#15: A dinner in Tashkent
An Afghan, a Russian, a Pakistani, and an Indian walk into a restaurant
I spent almost two weeks in Tashkent, Uzbekistan on my trip. This wasn’t because of any attachment to this boring city, but because I had to apply for a visa to Turkemenistan. Spoiler alert: the visa was rejected1.
Working at the hostel I was staying at, was Fahad, an immigrant from Pakistan. He talked non-stop. Briar, a young Australian girl who was on her round-the-world trip (she was 18!!), told me she had started to skip breakfast to avoid the endless conversation.
He had been a very good cricketer and had almost made it to the big leagues. “Inzamam Ul-Haq beat me to the national team, otherwise I would be rich right now”. The only reason I tolerated his constant chatter was that he told me that he considered Indians and Pakistanis brothers (“Indian Pakistani bhai bhai” of course).
He once used me an excuse to go out for a business deal. He told the hostel owner that he was going to show me the city, and instead we went to a “business meeting” with a local politician.
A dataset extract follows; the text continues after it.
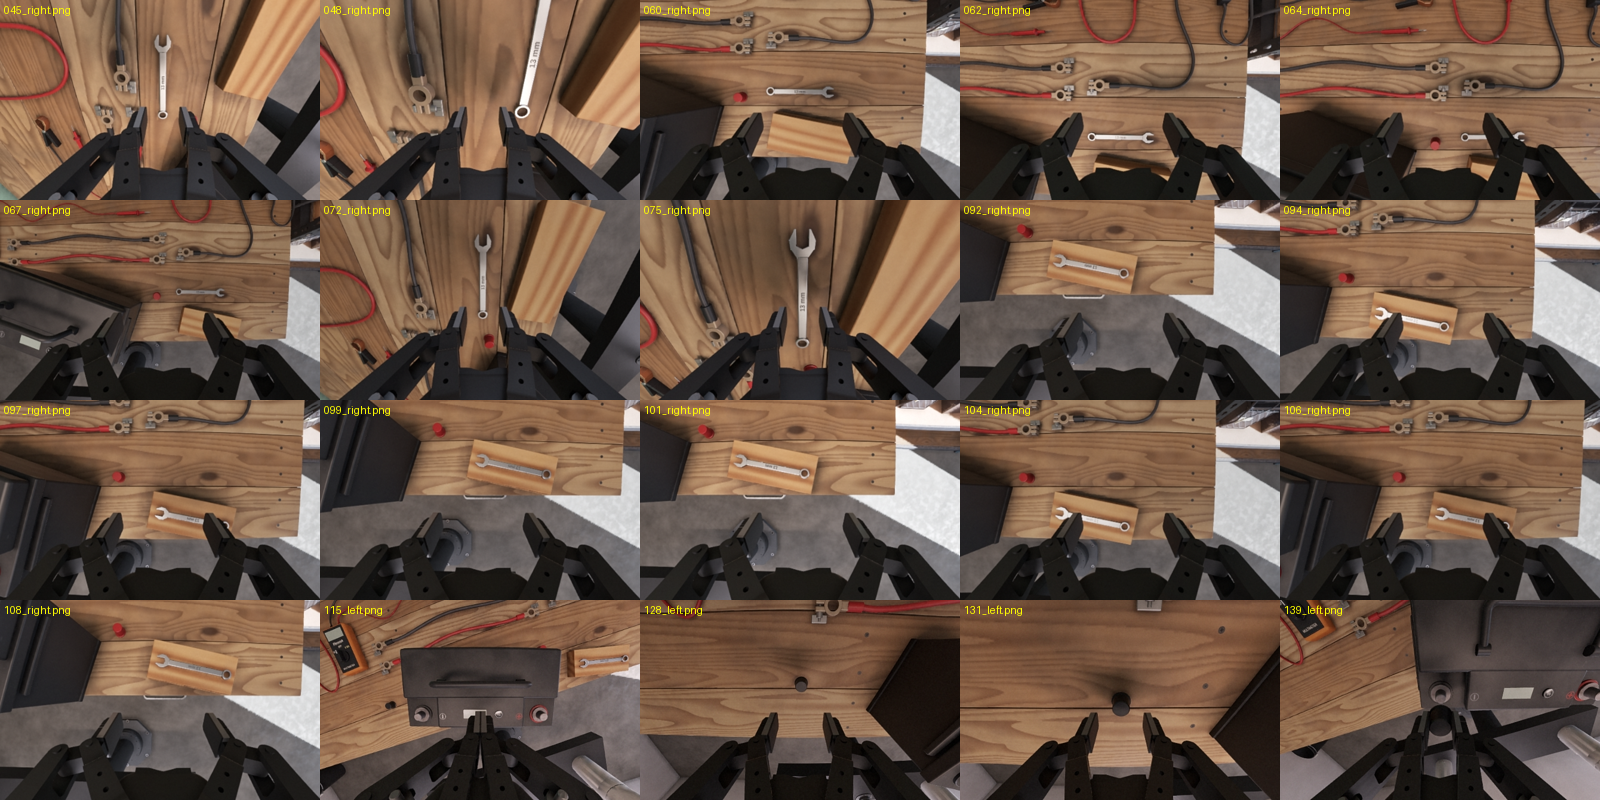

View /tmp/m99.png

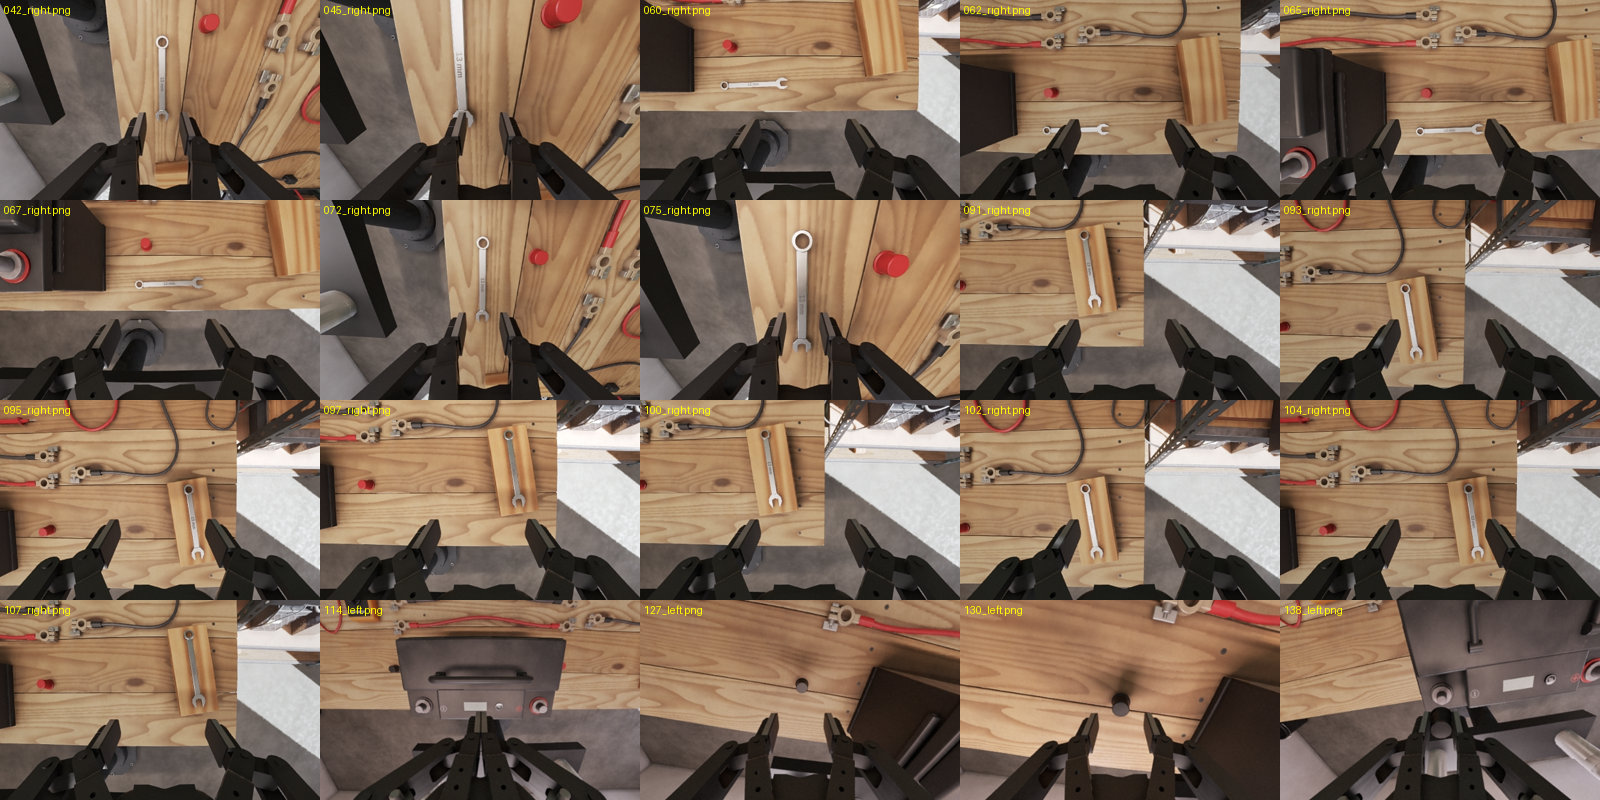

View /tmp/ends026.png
He was trying to lease a space for his business and the politician guy was “helping” him with the paperwork. It was barely legal, but he was desperate to make enough money to pay for his wife and daughter to join him. “It’s very difficult”, he told me. “These guys take advantage of Pakistanis and Afghanistani people like me. I hope this works out.”
It was almost December when I was there. Tourist+traveller season was over, and most of the people in the hostel were not backpackers, but people looking for work. Meeting them was an experience in itself.
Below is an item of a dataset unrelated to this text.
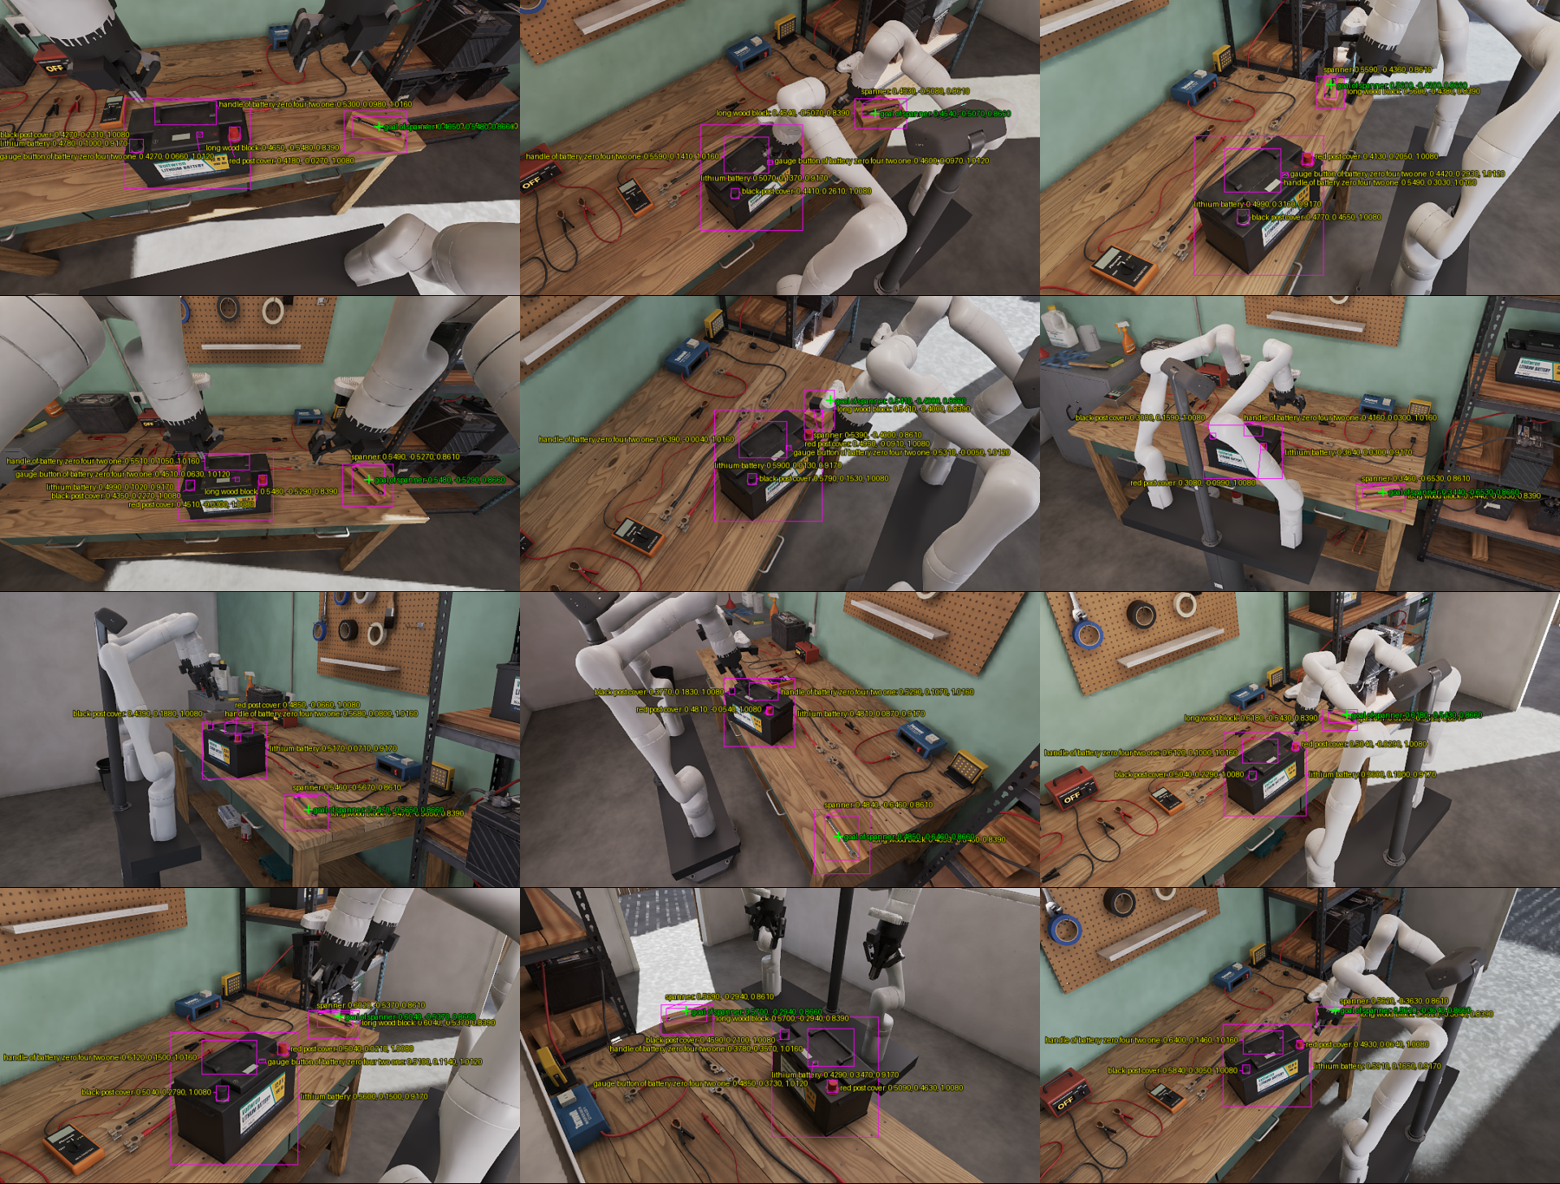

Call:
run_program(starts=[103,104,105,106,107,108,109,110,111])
There was an Afghani man, Mohammed. He was also very talkative, and a car mechanic from a village close to the Tajik-Afghan border. He was very conservative in his religious views. I tried a few times to argue when he said something regressive, especially about the role of his wife in his life. Once, he was giggling, listening to Fahad’s stories about strip clubs and prostitutes in Azerbaijan. I asked them if their wives enjoyed these same freedoms, but Fahad waved to me to keep quiet. “I was just making up silly stories. There’s no point talking to Mohammed about this stuff”, he told me.
Mohammed was also extremely angry at the United States. “They have destroyed our country”, he said multiple times over the course of the few days he was there. According to him, the rise of terrorism in Afghanistan was America’s fault. It was because of their involvement that life had now become unbearably difficult in Afghanistan. There were no jobs, no money, and no hope for the future. He and everyone he knew were trying every trick to immigrate away from Afghanistan to make a better life for their families. However, he was still unfailingly polite and friendly to the American couple that was staying at the hostel. I wonder what he thinks now. Is he happy that the Americans are gone and the Taliban is in power? Or maybe he’s happy that the Americans are gone, but angry that they left the country to the Taliban?
There was also a Russian in the hostel, whose name I don’t remember. He was either a policeman or an ex-policeman, or the brother of a policeman. “The USSR created these countries”, he said proudly. “We gave them schools and electricity and education and gender equality”.
In my time in Uzbekistan, I met locals who disagreed strongly with what he said. They told me the USSR had screwed the country. From a vibrant and diverse civilization, they had turned it into a cotton-producing cog in the communist machine. However, I also met some who looked back nostalgically to the communist days. They told me that in those days, everyone had jobs, education was free for everyone, and there was at least the idea of equality. Now, the country and its wealth were in the hands of a few, who didn’t care what happened to the rest.
One night, the four of us went out to dinner, i.e. an Afghan, a Pakistani, a Russian, and an Indian walked into a restaurant. “We are like the United Nations”, I joked. I remember thinking to myself that maybe this hasn’t happened too many times in the history of the world. It was a chill meal. We didn’t share enough of a common language to have deep conversations, so everyone was smiling and friendly..
I’ve told this story many times to friends, and now it’s here for you to read.
My Turkmenistan visa was rejected without reason. The hostel owner told me that the rejections are completely random and based on nothing. Once an old German couple was staying in the hostel. The wife got the visa, but the husband was rejected!
Cyclists told me they had heard that if you had a beard in your photo, you would be rejected. Other people told me to apply again. I didn’t, even though this dashed my hopes of completing the Tajikistan-Europe cycling trip purely by land.
If I had a nicer passport, it would still have been possible to go through Kazakhstan. But what to do? Such is life. I flew back to India, performed some impressive gymnastics to get visas for UAE, Turkey, Iran, and Europe, and flew to Dubai from where I took a boat to Iran. Maybe a future post ;-)
Good one, Pritam. Enjoyed it.
Lovely post, Pritam! Reading this made me nostalgic about the people I have met on the road, especially our Pakistani friends who we sadly only get to meet abroad. Thank you for sharing your stories and allowing me to live/relive such moments through your writing!